Kosmetyki cruelty free

  • 22.07.2018
  • /
  • Kategoria:

Kosmetyki cruelty free
Kosmetyki cruelty free czyli nietestowane na zwierzętach goszczą na sklepowych półkach coraz częściej, co sprawiło, że ludzie zaczęli uważniej oglądać etykiety na kosmetykach?

Króliki, chomiki, szynszyle, psy czy koty czyli zwierzęta posiadane przez tysiące ludzi stają się coraz częściej traktowane jako "członek rodziny". Większość ludzi zna i zgadza się z teorią, że pies jest najlepszym przyjacielem człowieka, jednak właściciele mniejszych zwierząt tak zwanych "gryzoni" stanowią coraz liczniejszą grupę a ich przywiązanie do swoich pupili spowodowało zainteresowanie tematem testów na zwierzętach.

Kosmetyki curelty free zwane są również wegańskimi jednak nie trzeba być weganem, żeby zmienić swoje półki w łazience ze zwykłych kosmetyków na właśnie te wegańskie, które nie "używały" zwierząt.
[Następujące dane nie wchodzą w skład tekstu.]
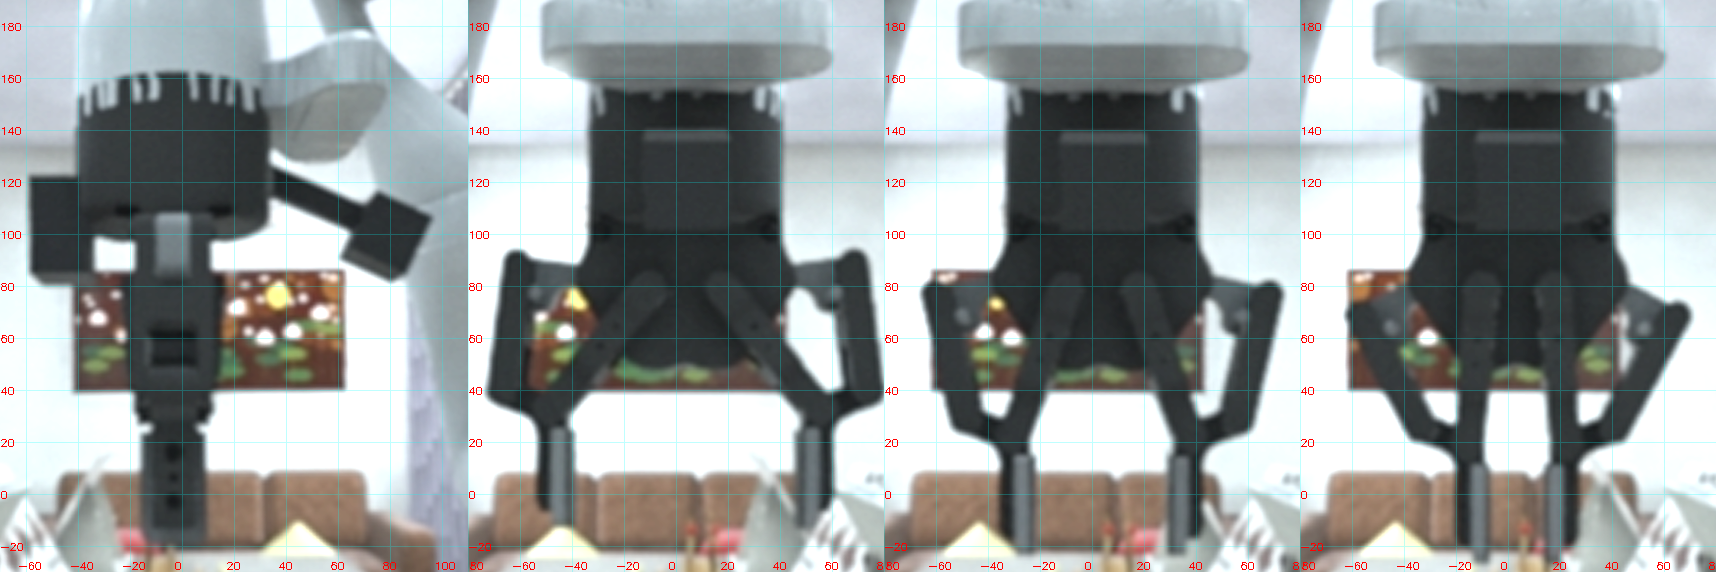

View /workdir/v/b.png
Myślenie na przykładzie swoich zwierzęcych przyjaciół "co jeżeli mój zwierzak by trafił do takiego miejsca" towarzyszy ludziom coraz częściej, to właśnie na przykładzie naszych czworonogich współlokatorów dostrzegamy problem i jego skalę. 

W Internecie coraz częściej można znaleźć listy firm, które testują produkty na zwierzętach oraz listy sklepów, które w swoim asortymencie mają kosmetyki nie poddane takiemu testowaniu.

Skala problemu jest ogromna ponieważ w XXI wieku istnieje wiele możliwości na zastąpienie zwierząt innymi badaniami jednak przez wciąż znikome uświadomienie ludzi, które się zwiększa ale upłynie jeszcze sporo czasu zanim będzie na tyle silne by ludzie coś z tym zrobili. Walka zaczęła się już dawno i coraz więcej ludzi omija zwykłe kosmetyki szerokim łukiem ale na dzień dzisiejszy jest jeszcze to też dość trudne, trzeba uważnie zanalizować i zapamiętać listę takich kosmetyków oraz pamiętać, że nie dostanie się ich w każdym markecie. 

Wiele osób uważa, że testowanie kosmetyków na zwierzętach wygląda tak, że to gotowe produkty są nakładane na ich skórę, smutny jest fakt jak bardzo są w błędzie. Takie testy przeprowadzane są bardzo drastycznie i nie każdy chce o tym czytać, zaletą internetu jest możliwość czytania w nim informacji jakie nam odpowiadają ale wypieranie problemu też do niczego nie prowadzi.

Idąc za starym powiedzeniem "czego oczy nie widzą, tego sercu nie żal" i tak na ten temat jest coraz więcej kampani a ludzie bardziej świadomie wybierają kosmetyki z półek, jak jak jedzenie. Społeczeństwo zaczęło uważnie czytać co spożywa a teraz zaczyna uważnie czytać co nakłada na twarz. Zacznie znikać coraz więcej artykułów spożywczych pochodzenia zwierzęcego oraz kosmetyków, które w swojej produkcji wykorzystywały małe stworzenia. Świat zaczyna interesować się życiem innych organizmów, skoro poprawiamy ciągle komfort naszego życia to nie bądźmy obojętni na los zwierząt, bo czasami to od nich możemy się najwięcej nauczyć.